Well, here’s a shocker: Mount Everest is melting and the culprit is climate change. (Note sarcasm)
New research suggests that the overall warming of the world due to greenhouse gases is melting the tallest mountain: Mount Everest. Presented during a conference co-sponsored by the American Geophysical Union (AGU) in Cancun, Mexico, the authors of the study reveal that glaciers on Mount Everest have decreased by 13 percent in the past 50 years.
The Huffington Post shares:
Thakuri’s team used satellite imagery and topographic maps to track the region’s glacial movements, and used hydro-meteorological data from the Nepal Climate Observatory and Nepal’s Department of Hydrology to examine temperature and precipitation changes. Their data shows that the temperature in the Everest region has increased by sightly more than 1 degree Fahrenheit, with a 3.9 decrease in precipitation during the pre-monsoon and winter months in the past two decades.
Discovery notes that even small increases in temperature can have large consequences on the mountain, where melting glaciers could lead to flooding, rock slides and avalanches that could damage the ecosystem.
Furthermore, loss of glaciers and snow would change the appearance of Mount Everest from a snow-covered landscape to a rocky mountain peak with patches of snow.
These changes could also have dire consequences for surrounding human populations, according to Thakuri.
“The Himalayan glaciers and ice caps are considered a water tower for Asia since they store and supply water downstream during the dry season,” Thakuri said in a statement, reports The Huffington Post. “Downstream populations are dependent on the melt water for agriculture, drinking and power production.”
Unfortunately, it’s not just Mount Everest. According to a new study, reported by BBC, the glaciers in the tropical Andes have shrunk by 30-50% since the 1970s. These glaciers are crucial, as they provide fresh water in South America for tens of millions of people.
The study, published in the academic journal The Cryosphere, blamed the melting glaciers on the temperature rise—specifically, the rise of 0.7C from 1950 to 1994. As a result, glaciers at lower altitudes (below 5,400 mm) have lost roughly 1.35 m in ice thickness annually after the late 1970s.
“Because the maximum thickness of these small, low-altitude glaciers rarely exceeds 40 metres, with such an annual loss they will probably completely disappear within the coming decades,” said lead author Antoine Rabatel, from the Laboratory for Glaciology and Environmental Geophysics in Grenoble, France, to BBC.

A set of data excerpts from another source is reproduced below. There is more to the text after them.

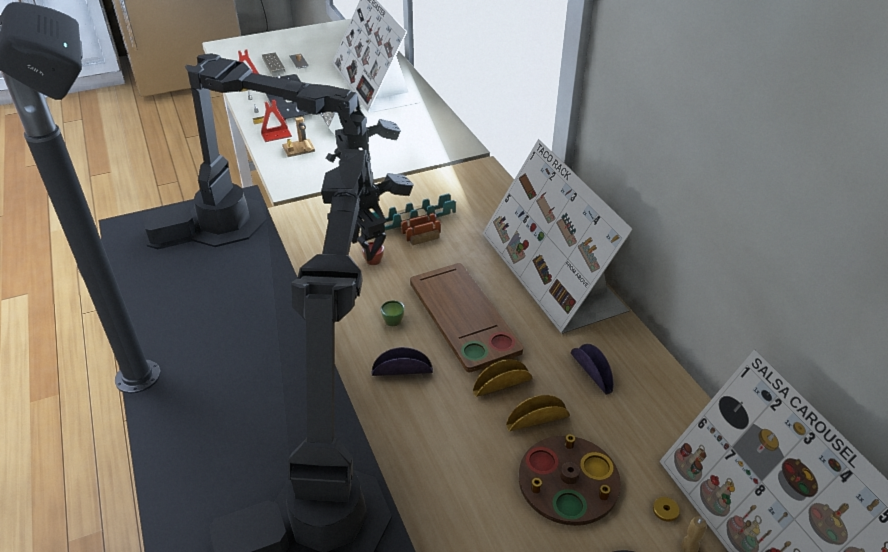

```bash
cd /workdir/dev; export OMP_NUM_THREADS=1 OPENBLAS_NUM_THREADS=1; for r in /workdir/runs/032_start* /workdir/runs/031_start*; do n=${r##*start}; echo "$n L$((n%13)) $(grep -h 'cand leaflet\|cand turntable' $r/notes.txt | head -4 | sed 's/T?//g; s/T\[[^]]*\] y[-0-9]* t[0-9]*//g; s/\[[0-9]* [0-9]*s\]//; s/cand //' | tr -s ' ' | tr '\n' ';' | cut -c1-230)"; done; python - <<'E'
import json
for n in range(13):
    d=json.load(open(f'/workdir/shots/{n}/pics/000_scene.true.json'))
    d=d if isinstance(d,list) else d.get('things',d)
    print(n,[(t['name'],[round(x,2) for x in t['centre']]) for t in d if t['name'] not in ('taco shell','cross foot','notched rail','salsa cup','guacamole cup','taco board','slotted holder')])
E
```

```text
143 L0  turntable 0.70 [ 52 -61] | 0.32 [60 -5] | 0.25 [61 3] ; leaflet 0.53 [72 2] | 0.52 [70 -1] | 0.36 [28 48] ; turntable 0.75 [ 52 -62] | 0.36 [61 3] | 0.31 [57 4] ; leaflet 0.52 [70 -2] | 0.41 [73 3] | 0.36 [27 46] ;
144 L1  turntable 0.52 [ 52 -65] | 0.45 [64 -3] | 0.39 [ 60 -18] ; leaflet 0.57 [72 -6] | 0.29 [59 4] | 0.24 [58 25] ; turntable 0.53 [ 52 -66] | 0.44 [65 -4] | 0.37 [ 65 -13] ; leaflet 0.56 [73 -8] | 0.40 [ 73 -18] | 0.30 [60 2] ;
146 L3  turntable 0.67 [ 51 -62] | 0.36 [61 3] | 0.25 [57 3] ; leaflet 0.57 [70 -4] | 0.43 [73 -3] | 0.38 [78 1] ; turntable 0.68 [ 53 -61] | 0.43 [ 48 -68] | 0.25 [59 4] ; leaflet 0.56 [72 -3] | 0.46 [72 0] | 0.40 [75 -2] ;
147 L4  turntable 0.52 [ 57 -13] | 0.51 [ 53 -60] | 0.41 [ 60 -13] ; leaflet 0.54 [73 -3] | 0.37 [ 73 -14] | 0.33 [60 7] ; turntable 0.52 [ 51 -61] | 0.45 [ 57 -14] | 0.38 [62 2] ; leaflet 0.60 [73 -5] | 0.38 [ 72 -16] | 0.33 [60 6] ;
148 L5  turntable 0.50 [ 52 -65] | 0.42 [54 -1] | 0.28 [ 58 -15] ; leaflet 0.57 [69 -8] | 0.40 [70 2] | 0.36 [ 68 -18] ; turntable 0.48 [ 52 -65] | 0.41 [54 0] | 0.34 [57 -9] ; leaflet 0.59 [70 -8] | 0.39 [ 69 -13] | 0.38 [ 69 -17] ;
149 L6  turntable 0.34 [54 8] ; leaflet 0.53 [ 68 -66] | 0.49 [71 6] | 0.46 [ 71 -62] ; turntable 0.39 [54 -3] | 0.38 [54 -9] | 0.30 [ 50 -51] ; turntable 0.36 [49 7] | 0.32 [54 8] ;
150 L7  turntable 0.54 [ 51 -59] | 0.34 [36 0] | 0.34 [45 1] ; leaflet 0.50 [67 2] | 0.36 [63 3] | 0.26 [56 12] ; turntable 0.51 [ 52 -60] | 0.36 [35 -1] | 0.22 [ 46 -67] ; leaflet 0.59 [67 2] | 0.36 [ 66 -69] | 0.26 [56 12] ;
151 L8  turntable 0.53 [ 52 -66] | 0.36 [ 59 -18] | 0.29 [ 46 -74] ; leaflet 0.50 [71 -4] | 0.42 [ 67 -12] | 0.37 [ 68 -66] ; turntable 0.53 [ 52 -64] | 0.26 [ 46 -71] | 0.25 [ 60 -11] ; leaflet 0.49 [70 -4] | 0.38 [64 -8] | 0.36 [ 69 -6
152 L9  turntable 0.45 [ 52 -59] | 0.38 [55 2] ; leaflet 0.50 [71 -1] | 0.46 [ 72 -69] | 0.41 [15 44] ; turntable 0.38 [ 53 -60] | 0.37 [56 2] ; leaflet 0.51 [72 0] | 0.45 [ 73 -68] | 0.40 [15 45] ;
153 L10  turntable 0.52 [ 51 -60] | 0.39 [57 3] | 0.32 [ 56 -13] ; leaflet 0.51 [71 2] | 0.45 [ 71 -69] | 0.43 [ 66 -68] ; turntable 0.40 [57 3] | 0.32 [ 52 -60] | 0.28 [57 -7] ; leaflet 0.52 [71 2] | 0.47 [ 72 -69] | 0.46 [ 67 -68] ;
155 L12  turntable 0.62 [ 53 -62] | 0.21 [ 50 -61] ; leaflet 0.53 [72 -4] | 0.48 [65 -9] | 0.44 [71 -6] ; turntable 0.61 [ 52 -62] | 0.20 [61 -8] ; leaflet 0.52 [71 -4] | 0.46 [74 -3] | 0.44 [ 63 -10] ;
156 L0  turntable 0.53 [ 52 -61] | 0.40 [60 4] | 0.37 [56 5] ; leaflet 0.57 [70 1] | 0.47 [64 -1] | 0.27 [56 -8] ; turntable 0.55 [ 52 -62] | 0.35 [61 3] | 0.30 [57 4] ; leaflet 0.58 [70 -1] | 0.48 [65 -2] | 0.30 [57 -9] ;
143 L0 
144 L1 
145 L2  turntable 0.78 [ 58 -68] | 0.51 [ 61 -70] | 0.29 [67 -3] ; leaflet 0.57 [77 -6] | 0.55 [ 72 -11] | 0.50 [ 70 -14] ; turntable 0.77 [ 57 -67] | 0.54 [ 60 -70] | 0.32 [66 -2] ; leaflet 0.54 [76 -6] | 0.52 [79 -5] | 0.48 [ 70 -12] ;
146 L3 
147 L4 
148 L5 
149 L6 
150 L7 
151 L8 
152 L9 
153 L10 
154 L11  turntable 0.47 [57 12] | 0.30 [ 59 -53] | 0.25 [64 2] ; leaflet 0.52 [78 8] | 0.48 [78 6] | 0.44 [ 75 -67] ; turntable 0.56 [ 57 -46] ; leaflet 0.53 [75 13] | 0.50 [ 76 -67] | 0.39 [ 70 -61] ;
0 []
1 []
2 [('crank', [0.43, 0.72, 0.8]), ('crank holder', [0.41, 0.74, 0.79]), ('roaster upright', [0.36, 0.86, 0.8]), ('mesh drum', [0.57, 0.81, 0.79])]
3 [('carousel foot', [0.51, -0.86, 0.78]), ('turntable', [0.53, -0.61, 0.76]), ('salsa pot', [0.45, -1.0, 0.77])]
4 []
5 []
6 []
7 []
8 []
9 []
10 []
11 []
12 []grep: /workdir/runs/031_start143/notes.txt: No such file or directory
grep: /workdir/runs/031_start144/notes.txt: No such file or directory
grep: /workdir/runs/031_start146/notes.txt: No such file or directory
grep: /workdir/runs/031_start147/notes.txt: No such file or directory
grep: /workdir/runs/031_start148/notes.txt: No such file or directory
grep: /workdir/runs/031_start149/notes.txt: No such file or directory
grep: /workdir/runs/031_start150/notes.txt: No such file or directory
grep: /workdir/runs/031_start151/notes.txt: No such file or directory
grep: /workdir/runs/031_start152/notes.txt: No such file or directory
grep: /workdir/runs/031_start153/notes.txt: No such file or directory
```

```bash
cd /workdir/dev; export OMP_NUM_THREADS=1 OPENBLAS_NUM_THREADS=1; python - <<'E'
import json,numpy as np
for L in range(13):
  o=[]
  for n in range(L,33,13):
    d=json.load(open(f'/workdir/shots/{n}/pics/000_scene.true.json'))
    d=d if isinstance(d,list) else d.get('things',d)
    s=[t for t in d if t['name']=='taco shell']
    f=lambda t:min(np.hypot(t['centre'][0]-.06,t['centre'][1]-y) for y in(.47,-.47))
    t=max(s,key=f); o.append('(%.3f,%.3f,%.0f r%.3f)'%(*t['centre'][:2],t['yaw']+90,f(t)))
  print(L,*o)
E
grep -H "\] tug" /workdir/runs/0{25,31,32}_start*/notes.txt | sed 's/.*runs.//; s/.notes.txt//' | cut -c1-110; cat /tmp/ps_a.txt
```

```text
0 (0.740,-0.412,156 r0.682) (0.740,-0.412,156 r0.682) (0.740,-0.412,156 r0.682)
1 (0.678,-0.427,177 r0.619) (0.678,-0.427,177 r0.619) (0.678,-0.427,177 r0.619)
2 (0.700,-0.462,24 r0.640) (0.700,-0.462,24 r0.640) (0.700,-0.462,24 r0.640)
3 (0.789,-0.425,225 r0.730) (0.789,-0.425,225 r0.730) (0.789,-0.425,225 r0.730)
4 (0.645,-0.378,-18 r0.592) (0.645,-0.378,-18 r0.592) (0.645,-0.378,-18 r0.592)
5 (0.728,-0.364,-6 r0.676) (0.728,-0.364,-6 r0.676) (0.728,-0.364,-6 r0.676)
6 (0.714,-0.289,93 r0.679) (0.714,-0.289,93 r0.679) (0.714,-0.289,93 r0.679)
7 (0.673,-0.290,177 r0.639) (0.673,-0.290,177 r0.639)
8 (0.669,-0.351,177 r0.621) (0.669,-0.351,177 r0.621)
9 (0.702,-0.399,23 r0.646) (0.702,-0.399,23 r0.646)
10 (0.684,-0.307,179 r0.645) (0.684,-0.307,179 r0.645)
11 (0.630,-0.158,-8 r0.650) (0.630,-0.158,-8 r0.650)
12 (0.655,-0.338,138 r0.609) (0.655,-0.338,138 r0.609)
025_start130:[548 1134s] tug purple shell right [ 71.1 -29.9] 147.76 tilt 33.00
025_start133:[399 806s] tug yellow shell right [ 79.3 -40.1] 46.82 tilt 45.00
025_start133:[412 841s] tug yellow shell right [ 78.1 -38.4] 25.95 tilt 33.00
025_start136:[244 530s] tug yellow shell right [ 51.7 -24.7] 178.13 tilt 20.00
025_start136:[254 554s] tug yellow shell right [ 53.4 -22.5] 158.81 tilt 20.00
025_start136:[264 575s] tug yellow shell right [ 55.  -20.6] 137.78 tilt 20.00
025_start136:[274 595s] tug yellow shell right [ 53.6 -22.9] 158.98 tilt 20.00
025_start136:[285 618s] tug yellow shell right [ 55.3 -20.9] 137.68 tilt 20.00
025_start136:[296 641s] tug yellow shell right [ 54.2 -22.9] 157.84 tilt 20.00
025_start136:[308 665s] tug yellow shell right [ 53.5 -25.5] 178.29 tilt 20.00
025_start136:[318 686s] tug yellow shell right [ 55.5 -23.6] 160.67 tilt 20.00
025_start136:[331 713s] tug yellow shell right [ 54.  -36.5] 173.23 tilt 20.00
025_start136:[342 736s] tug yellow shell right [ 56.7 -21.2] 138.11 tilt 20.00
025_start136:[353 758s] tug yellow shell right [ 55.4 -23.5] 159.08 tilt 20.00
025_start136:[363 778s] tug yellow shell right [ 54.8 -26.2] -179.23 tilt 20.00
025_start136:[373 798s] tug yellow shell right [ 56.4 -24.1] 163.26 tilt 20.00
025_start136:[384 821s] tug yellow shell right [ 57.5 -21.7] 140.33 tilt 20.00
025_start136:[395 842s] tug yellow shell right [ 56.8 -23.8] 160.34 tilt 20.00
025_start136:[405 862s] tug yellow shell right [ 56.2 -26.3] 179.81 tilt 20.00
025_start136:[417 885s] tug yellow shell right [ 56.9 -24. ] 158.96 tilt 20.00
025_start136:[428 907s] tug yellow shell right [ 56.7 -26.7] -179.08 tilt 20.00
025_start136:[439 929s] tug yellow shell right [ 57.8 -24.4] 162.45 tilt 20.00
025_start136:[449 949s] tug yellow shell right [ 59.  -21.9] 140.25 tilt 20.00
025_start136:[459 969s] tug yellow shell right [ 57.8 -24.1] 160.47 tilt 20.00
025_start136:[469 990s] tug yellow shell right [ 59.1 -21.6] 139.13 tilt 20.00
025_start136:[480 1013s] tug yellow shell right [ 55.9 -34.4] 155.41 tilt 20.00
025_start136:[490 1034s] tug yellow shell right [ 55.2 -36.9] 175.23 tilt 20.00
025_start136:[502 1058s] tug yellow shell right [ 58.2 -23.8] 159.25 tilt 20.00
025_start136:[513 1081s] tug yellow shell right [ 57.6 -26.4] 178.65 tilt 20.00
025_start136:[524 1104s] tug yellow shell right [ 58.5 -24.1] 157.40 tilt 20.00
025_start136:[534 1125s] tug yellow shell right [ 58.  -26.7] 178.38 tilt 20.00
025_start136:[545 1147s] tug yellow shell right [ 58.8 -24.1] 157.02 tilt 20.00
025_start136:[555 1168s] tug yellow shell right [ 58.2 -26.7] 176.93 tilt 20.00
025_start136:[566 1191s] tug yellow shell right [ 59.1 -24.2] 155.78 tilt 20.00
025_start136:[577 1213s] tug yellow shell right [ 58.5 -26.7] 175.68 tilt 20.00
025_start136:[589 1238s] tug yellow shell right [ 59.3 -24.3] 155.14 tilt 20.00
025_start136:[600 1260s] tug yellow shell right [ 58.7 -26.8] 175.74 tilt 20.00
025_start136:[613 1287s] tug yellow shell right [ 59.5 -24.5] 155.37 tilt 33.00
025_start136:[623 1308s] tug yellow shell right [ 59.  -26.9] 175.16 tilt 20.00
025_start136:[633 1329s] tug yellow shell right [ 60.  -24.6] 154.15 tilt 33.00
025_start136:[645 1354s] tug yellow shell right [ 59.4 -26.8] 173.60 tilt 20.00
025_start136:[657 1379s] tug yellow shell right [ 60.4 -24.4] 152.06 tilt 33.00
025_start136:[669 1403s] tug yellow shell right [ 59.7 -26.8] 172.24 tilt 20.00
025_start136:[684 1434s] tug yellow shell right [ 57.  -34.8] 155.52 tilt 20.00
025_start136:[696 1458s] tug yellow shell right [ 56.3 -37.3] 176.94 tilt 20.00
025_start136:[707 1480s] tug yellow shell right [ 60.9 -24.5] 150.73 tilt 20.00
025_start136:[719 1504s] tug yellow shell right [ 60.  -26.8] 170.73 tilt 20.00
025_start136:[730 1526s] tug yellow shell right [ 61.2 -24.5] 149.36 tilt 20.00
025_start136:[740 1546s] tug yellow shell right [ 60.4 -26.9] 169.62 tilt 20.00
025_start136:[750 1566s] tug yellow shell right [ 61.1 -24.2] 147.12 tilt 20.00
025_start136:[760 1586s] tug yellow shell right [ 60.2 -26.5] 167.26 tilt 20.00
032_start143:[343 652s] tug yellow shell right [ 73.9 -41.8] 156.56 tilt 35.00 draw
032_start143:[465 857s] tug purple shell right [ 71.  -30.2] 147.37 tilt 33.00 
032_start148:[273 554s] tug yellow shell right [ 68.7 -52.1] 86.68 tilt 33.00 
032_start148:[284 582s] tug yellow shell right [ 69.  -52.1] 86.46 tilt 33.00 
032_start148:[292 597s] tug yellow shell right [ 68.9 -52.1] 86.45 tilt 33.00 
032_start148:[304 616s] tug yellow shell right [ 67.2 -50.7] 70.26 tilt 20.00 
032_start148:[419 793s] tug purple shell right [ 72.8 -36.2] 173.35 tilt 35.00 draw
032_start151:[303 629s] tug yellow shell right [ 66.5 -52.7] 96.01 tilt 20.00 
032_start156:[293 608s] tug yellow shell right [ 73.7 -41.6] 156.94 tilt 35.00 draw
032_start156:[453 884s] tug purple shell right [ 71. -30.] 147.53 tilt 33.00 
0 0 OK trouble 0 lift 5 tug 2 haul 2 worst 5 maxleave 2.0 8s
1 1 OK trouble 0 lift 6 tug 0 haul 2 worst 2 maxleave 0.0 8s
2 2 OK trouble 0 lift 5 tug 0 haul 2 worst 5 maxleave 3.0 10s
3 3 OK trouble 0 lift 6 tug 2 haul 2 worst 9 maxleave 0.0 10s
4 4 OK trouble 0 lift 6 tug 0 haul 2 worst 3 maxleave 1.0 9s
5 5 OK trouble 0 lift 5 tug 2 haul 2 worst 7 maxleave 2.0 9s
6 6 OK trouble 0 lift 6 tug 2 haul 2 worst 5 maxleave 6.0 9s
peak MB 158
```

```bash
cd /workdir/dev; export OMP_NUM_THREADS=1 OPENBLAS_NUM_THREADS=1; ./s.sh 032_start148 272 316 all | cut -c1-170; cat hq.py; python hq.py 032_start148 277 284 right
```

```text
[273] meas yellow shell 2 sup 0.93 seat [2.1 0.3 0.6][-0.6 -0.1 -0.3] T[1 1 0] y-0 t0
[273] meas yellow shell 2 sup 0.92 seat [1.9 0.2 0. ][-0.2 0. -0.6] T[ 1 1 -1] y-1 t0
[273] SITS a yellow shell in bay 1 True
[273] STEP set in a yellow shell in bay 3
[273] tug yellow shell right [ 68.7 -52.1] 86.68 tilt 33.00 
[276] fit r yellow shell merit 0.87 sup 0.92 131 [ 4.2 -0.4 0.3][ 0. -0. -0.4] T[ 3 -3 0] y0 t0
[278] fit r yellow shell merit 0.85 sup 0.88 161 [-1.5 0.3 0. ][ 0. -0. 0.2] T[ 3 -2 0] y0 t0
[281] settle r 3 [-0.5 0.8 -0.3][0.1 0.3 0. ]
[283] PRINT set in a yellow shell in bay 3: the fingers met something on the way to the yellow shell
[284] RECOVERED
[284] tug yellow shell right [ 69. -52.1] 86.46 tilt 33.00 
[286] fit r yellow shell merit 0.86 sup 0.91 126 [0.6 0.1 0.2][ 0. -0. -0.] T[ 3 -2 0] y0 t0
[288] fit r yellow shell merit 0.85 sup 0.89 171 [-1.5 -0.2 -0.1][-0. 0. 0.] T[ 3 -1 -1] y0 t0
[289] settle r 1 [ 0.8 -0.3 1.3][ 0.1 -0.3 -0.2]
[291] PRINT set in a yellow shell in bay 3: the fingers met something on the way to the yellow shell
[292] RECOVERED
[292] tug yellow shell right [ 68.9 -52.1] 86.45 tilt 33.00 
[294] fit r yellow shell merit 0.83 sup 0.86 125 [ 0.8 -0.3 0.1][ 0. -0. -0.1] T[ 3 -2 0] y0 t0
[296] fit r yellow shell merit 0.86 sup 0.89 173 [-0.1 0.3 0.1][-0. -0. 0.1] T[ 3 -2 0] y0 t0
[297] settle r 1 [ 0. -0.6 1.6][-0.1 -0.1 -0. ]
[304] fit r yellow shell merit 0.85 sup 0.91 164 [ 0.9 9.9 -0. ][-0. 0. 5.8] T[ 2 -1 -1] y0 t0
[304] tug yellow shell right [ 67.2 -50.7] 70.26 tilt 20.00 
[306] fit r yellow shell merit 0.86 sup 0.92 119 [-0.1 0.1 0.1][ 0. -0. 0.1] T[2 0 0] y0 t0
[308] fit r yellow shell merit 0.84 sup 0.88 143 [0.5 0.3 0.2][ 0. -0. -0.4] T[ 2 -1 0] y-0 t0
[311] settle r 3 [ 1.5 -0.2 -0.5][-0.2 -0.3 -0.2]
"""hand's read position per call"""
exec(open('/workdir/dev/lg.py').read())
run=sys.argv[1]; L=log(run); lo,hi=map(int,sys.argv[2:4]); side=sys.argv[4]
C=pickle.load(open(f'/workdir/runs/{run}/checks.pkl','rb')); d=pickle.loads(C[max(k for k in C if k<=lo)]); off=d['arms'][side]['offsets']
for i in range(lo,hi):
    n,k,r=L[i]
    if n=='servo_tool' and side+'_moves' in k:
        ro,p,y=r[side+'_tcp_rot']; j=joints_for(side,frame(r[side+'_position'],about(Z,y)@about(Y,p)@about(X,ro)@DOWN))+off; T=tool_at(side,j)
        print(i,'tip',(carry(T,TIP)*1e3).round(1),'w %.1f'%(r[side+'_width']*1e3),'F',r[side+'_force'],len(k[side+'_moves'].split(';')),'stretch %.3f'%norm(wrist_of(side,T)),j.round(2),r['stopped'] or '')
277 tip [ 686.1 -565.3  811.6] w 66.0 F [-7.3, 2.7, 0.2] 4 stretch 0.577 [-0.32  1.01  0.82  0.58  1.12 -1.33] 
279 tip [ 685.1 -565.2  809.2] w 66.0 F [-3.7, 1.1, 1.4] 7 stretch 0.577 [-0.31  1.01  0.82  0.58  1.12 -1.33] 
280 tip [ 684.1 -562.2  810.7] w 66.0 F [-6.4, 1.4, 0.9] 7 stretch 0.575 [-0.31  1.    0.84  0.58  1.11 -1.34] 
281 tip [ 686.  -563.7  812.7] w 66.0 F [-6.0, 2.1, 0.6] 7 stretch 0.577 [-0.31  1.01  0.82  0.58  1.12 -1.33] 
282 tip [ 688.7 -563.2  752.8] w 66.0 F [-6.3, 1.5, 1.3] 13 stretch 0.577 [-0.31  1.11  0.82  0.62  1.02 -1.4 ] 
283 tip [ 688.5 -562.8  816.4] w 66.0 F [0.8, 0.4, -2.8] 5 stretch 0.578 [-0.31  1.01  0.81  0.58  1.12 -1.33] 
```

This news come just two months after we shared that the melting rates of glaciers in Antarctica are accelerating due to global warming, according to a new study by a Texas A&M University researcher. Alejandro Orsi, associate professor of oceanography, and his colleagues from the University of Gothenburg in Sweden, “examined the entry to one of three cross-shelf passages in the Amundsen Sea that allow warm oceanic water to reach beneath the ice shelves in front of the Thwaites and Pine Island Glaciers, which show the fastest thinning.” Their findings were far from ideal: They found a year-long persistent inflow of warm bottom water along this trough.
What’s more, Austrian scientists at the University of Innsbruck have also found that the single greatest cause of rising sea levels over the past century are melting glaciers. The scientists disclose that between 1902 and 2007, the total sea level rise was 20 centimeters (about 8 inches) and of that, glaciers melting contributed 11 centimeters (4.33 inches). They estimate that by the year 2100, melting glaciers could potentially raise sea levels by an additional 22 centimeters.
We need to start address climate change faster than we are already. Just look at all the bad storms we are having, and how disasterous they are becoming. We are starting to have the worse weather even in areas that it is uncommon. I just hopes its to late and the damage is done, or do we have a way to save ourselves.
I just think we need to try harder w/ climate control.
How is it there’s only one comment about this article? Many people are so ready to jump all over any “global warming” article with criticism and disbelief. This article is very well-written and explains what’s happening so well. Perhaps the ultimate strife from an event like this will be decades down the road but that doesn’t mean it’s not our problem today. Today we still have time to lessen the impact by reducing our CO2 output NOW. Here’s a few ideas that anyone can do. Let’s support the electric car industry by buying one or making a plan to buy one. Let’s stop whining about how scary and threatening nuclear power is and dump those nasty dirty coal-burning energy plants. Recycle everything you can! Plant some trees in your yard, or plant some for a neighbor. I know that I’ll be dust in the wind by the time the real impact is felt– but I think of my grand-kids and their children who WILL ask, “Mom, why didn’t they do something when there was still time?”